Blog: Sound(anlagen) matters
Martins Hörprobe
OK, jetzt machen wir also auch das Blog-Ding. Sachen, die einen so gerade bewegen. Worüber könnte ich denn hier berichten? Meinen Kampf zwei Monitore sinnvoll mit dem ATI-Manager zu klonen? Geht so, vielleicht wenn ich eine Lösung hab. Welche Filme hab ich denn so grad gesehen? Hmmm, alles alt, wer will heute noch über Dark City und Highlander reden. Für Star Trek und Wolverine war halt noch keine Zeit da.
Wie wäre es mit Sound? Sound im Generellen. Sucht mal nach Threads über den besten Bildschirm für eine PS3. Da werdet Ihr tausendfach fündig, und auch wenn es keine endgültige Antwort zu geben scheint, mangelt es nicht an Inspirationen. Aber sucht doch mal nach der besten Soundanlage für Spiele. Wie viel genug ist, wie sich viel lohnt, welcher Verstärker, welche Boxen. Scheint keinen zu interessieren. Hören die wirklich alle den Kanonendonner von Killzone 2 über die eingebauten Speaker?
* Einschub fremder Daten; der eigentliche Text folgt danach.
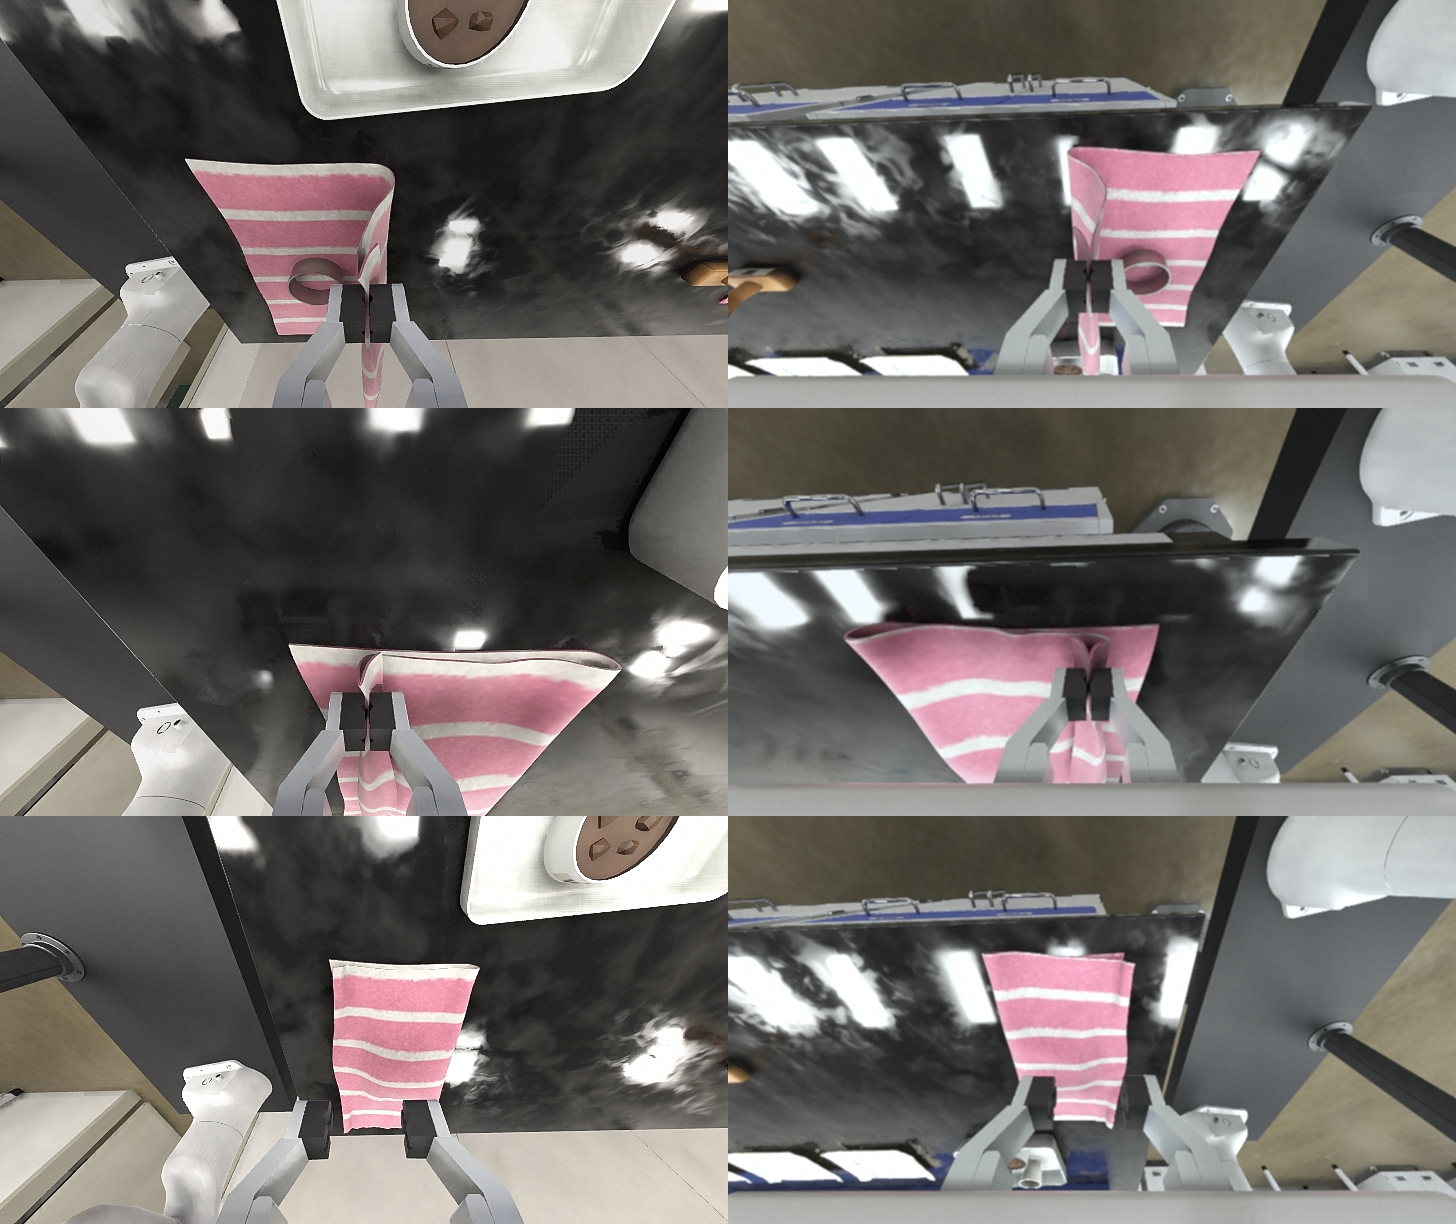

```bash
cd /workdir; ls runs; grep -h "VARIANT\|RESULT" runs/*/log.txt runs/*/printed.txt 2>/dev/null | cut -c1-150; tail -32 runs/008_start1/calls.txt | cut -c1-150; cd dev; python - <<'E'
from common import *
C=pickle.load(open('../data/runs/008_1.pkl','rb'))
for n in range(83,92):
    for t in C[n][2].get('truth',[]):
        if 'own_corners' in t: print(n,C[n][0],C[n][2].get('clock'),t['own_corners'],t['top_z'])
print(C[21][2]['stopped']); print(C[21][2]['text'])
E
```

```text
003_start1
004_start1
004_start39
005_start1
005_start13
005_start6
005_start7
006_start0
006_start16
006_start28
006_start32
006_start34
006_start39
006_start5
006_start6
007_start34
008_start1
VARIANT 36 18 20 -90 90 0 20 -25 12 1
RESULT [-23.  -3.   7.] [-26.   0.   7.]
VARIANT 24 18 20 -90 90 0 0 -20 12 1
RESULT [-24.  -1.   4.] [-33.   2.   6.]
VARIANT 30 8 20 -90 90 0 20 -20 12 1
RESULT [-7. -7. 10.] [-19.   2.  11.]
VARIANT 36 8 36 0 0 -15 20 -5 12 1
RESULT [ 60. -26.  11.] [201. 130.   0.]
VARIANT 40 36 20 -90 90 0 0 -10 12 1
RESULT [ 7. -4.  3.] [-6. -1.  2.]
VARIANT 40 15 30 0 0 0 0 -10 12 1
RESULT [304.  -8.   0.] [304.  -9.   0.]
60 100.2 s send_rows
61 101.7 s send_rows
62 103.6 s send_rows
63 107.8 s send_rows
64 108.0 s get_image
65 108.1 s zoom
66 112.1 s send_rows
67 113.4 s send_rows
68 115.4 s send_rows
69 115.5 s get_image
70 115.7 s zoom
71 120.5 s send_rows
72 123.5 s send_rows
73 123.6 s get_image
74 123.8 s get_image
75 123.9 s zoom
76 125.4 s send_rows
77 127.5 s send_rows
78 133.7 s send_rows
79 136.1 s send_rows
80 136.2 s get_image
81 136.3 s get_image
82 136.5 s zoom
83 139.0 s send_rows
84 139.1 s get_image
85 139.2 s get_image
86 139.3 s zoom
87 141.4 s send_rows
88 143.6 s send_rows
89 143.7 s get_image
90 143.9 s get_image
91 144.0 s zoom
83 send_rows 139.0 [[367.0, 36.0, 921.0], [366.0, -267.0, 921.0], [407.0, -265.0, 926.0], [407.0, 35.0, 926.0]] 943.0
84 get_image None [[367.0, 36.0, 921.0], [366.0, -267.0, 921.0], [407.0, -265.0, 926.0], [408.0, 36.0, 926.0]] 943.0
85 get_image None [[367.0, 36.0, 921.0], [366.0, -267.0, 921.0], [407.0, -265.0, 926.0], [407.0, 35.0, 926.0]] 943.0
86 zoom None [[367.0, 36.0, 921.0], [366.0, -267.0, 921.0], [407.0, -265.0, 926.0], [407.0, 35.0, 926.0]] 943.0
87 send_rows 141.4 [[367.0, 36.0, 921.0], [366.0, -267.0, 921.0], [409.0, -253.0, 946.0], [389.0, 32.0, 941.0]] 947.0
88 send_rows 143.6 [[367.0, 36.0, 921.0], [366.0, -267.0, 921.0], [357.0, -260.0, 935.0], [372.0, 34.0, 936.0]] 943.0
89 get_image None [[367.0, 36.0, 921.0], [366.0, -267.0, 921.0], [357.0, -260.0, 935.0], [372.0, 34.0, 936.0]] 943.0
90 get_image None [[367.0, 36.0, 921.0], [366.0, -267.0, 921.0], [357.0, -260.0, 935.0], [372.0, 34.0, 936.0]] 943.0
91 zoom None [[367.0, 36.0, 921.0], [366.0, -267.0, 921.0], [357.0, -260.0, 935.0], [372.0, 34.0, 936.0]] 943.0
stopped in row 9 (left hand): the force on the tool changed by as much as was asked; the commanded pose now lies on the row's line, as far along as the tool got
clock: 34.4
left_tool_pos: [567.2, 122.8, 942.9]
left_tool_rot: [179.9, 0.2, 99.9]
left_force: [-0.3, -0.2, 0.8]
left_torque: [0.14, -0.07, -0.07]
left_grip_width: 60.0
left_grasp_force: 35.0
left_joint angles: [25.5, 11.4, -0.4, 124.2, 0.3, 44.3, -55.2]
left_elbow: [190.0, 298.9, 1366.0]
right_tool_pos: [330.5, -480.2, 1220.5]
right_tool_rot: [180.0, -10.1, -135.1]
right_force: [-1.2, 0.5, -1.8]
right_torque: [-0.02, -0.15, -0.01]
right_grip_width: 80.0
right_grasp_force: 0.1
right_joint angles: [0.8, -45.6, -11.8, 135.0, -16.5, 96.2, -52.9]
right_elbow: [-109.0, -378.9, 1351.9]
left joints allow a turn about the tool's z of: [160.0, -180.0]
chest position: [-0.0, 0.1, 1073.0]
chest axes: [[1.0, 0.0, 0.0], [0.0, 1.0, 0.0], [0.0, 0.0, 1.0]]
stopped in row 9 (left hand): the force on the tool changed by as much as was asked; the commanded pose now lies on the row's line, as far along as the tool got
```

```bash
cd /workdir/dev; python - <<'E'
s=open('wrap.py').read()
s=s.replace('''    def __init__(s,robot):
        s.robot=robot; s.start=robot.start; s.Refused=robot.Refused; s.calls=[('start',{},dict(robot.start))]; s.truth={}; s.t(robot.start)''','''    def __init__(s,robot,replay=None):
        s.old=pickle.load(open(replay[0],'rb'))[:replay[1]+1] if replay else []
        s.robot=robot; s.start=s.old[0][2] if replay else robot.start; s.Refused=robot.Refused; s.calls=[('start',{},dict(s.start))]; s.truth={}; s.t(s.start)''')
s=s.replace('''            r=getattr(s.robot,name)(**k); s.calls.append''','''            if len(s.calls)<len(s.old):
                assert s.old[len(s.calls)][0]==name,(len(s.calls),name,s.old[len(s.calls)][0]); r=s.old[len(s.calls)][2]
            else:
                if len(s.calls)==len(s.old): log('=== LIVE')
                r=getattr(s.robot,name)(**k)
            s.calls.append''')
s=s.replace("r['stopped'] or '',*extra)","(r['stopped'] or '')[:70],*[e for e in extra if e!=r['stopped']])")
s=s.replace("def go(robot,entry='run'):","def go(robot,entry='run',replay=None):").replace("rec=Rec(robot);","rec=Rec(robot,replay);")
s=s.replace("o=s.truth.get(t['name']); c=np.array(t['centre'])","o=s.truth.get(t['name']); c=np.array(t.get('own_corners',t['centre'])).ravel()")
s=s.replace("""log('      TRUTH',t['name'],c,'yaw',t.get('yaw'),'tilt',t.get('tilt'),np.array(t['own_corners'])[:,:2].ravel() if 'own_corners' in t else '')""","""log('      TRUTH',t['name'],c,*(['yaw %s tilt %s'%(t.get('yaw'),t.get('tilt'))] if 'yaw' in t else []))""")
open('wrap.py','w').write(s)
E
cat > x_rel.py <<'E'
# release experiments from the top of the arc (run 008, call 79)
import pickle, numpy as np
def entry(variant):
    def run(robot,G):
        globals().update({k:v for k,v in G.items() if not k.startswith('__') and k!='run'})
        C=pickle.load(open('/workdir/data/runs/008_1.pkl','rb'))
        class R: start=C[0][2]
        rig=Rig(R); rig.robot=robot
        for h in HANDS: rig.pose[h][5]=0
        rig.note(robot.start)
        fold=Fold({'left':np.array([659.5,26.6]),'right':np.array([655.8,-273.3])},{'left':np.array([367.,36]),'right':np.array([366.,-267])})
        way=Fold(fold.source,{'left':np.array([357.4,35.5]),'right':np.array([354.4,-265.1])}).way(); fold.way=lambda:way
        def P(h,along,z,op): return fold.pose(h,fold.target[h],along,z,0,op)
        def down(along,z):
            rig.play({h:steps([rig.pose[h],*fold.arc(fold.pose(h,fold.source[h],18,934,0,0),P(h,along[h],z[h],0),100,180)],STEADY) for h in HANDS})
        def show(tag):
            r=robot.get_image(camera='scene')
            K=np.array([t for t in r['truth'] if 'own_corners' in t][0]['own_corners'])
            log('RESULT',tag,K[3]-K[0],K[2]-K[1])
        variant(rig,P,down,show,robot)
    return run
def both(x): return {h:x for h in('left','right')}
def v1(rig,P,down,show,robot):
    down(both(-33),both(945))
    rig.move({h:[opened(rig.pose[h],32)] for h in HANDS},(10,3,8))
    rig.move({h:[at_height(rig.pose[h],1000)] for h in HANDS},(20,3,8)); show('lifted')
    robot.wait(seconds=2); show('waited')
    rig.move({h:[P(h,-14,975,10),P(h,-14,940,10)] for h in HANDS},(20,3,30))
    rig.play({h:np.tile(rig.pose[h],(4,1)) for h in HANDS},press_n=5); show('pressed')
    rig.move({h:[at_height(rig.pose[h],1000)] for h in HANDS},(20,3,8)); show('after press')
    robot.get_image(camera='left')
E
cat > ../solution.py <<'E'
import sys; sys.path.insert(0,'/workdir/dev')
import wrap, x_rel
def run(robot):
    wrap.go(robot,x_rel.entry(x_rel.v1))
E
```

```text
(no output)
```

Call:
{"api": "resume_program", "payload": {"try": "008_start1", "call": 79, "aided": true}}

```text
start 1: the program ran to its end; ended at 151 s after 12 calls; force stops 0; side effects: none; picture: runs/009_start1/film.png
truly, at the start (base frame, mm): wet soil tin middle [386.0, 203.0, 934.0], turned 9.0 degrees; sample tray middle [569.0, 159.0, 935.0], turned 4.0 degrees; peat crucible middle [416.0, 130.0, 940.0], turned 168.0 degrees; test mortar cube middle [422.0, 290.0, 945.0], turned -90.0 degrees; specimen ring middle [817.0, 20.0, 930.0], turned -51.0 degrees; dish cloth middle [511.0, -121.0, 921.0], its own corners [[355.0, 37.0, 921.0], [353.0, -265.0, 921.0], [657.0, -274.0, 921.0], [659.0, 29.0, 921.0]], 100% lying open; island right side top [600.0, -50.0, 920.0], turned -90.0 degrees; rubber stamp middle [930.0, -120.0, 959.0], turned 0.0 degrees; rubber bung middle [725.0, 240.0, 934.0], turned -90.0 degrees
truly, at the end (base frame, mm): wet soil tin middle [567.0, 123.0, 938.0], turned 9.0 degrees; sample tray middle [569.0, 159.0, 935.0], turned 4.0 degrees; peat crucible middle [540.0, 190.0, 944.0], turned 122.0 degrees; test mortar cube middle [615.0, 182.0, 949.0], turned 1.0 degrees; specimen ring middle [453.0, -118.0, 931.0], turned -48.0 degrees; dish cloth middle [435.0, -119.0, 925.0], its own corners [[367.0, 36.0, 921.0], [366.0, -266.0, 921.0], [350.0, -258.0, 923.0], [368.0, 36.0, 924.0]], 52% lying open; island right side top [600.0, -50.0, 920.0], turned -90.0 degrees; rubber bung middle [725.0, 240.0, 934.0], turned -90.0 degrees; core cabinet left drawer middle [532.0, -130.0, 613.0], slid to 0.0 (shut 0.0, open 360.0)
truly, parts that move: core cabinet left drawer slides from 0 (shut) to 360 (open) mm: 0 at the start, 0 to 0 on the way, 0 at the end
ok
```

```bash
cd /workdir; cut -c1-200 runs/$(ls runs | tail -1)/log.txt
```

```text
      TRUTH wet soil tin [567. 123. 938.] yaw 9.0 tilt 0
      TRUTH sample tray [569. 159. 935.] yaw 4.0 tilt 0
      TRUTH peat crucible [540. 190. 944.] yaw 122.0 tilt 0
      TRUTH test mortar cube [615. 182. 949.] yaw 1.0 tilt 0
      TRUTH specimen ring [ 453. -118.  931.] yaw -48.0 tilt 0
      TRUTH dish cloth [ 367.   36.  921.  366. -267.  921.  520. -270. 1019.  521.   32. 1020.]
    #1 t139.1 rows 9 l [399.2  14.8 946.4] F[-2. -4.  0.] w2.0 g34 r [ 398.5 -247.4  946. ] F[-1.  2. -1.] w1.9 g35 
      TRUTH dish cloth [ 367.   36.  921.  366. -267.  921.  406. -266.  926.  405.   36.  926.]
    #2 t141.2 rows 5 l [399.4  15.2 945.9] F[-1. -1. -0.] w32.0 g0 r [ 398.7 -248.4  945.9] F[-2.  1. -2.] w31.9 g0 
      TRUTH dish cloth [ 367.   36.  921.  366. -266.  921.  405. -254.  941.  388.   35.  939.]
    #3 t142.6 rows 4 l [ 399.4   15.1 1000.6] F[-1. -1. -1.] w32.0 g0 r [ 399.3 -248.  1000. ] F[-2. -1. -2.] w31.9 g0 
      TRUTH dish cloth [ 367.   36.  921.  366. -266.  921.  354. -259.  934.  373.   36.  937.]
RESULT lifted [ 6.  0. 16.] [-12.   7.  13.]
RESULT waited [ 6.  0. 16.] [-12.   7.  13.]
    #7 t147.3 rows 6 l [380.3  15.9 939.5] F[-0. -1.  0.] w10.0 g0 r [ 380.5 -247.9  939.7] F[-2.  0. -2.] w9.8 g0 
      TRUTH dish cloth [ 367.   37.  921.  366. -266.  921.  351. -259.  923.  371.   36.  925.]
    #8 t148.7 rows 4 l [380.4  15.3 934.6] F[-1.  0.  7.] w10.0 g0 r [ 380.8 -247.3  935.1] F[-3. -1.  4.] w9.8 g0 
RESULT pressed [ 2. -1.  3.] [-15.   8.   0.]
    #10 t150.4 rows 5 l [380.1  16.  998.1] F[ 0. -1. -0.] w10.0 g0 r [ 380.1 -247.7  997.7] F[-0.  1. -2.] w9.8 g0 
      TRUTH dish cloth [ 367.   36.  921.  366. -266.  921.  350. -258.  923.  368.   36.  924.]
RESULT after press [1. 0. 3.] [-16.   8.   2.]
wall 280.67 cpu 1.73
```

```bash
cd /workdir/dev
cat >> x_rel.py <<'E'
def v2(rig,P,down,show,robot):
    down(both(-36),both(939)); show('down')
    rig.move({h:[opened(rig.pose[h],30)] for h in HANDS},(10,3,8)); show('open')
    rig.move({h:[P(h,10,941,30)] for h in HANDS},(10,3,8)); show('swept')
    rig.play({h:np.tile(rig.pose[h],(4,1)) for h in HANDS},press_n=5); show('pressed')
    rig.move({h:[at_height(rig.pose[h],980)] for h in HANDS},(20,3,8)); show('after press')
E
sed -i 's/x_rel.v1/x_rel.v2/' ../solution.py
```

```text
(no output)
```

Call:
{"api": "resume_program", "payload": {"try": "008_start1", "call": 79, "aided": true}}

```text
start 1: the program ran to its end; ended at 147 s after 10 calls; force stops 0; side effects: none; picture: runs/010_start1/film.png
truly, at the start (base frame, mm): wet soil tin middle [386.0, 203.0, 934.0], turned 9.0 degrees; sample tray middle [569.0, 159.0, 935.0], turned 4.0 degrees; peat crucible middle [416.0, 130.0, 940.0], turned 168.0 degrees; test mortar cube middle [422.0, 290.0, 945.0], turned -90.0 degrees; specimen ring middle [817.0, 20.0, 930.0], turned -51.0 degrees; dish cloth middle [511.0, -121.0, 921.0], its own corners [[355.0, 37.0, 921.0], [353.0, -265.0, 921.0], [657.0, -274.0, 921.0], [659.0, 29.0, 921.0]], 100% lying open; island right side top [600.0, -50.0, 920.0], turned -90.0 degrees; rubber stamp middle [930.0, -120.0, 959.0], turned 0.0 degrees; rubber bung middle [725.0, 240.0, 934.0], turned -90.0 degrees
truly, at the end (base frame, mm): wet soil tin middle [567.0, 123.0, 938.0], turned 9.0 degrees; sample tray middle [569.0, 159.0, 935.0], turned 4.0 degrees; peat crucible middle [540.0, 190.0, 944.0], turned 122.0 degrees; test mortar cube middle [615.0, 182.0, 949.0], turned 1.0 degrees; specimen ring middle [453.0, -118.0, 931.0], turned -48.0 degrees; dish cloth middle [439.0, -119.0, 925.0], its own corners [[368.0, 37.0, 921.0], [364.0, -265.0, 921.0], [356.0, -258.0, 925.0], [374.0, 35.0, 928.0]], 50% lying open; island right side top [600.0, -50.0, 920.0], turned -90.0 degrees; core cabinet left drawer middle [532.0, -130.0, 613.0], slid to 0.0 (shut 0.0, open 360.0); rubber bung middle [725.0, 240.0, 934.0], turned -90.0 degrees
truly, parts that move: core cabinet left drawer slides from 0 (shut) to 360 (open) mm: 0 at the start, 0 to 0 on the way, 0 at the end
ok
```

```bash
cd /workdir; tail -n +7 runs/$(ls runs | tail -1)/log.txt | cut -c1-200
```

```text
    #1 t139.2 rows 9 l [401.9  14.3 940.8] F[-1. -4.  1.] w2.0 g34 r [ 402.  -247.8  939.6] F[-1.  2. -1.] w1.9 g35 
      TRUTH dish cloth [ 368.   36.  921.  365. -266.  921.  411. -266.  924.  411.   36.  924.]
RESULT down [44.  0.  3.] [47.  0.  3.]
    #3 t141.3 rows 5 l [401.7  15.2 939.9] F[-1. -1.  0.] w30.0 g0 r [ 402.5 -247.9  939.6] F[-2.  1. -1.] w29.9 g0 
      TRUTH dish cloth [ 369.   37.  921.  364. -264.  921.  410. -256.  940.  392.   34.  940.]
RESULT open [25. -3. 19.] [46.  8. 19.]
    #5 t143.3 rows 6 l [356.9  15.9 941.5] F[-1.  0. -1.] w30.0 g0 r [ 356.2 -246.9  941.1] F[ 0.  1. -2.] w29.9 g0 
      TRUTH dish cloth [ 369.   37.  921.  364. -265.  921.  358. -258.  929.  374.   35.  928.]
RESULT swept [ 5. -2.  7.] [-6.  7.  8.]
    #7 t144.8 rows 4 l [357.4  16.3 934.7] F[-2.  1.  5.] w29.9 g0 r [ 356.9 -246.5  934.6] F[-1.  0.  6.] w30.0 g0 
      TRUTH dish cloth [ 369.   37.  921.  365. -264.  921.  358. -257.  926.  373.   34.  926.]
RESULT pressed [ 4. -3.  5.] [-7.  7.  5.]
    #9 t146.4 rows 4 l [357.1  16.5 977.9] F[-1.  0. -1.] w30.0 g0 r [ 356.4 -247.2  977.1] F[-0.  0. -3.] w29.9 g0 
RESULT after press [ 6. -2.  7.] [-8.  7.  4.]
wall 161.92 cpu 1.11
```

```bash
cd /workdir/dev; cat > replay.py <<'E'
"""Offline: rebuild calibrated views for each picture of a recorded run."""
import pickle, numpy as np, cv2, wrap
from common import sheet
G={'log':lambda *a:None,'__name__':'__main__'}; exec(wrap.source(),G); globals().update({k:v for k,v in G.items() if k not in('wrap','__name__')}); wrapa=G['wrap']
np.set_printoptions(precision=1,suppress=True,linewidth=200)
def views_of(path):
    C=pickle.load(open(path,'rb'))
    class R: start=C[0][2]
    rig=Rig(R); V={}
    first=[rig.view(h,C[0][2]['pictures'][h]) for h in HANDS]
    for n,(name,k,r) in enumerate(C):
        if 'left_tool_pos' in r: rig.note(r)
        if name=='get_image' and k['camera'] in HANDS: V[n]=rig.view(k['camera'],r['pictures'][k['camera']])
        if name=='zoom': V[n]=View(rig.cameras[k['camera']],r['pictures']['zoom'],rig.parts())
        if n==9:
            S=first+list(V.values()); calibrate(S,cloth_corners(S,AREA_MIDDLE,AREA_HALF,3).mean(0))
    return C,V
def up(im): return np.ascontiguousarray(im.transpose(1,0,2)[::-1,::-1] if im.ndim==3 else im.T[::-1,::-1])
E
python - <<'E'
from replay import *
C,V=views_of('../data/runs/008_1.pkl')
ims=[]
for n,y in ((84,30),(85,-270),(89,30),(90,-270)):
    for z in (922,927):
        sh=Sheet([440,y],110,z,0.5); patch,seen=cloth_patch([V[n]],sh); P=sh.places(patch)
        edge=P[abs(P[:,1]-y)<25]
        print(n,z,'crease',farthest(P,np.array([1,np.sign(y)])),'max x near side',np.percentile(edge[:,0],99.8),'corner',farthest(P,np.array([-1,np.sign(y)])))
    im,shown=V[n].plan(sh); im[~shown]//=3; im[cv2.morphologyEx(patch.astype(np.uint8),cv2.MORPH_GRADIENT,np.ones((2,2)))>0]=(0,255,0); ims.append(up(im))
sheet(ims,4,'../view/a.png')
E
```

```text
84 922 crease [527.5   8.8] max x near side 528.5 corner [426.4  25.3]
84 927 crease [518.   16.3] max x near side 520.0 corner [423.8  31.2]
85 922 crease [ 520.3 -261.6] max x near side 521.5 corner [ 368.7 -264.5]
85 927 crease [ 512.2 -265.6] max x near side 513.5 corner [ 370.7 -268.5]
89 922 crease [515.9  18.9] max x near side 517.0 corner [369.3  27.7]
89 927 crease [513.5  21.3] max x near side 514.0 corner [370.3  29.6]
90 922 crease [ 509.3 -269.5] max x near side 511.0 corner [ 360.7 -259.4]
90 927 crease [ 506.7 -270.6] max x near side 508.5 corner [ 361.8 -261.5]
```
Hoffentlich nicht. Um mit gutem Beispiel voranzugehen, berichte ich einfach mal über die vier Stufen, in denen ich mich in den letzten zwei Jahren dem idealen Sound annäherte und damit jedes Mal ein wenig mehr Spaß beim Spielen hatte.
Stufe 1 – Intern sucks!
Ok, eigentlich war es keine echte Stufe, aber ausprobiert habe ich es mal. Als ich zu faul war, die Xbox richtig zu verkabeln, steckte ich einfach das HDMI-Kabel in den TFT und schaltete die eingebauten Lautsprecher ein. Ganz klares „geht so“.
Call of Duty 4s Kriegslärm blieb diffus und dünn, der eigentlich epische Soundtrack waberte irgendwo im Hintergrund. Ein wenig erstaunt war ich dann doch über die relativ – sehr relativ – gute Bassleistung der im Samsung eingebauten Quäken. Ich hätte nichts erwartet und ein klein wenig dann doch. Wenn nichts anders da ist, kann man scheinbar mit dem sowieso Vorhandenem leben, aber Spaß macht es nicht.
Stufe 2 – Logitech. Wenn kein Platz da ist.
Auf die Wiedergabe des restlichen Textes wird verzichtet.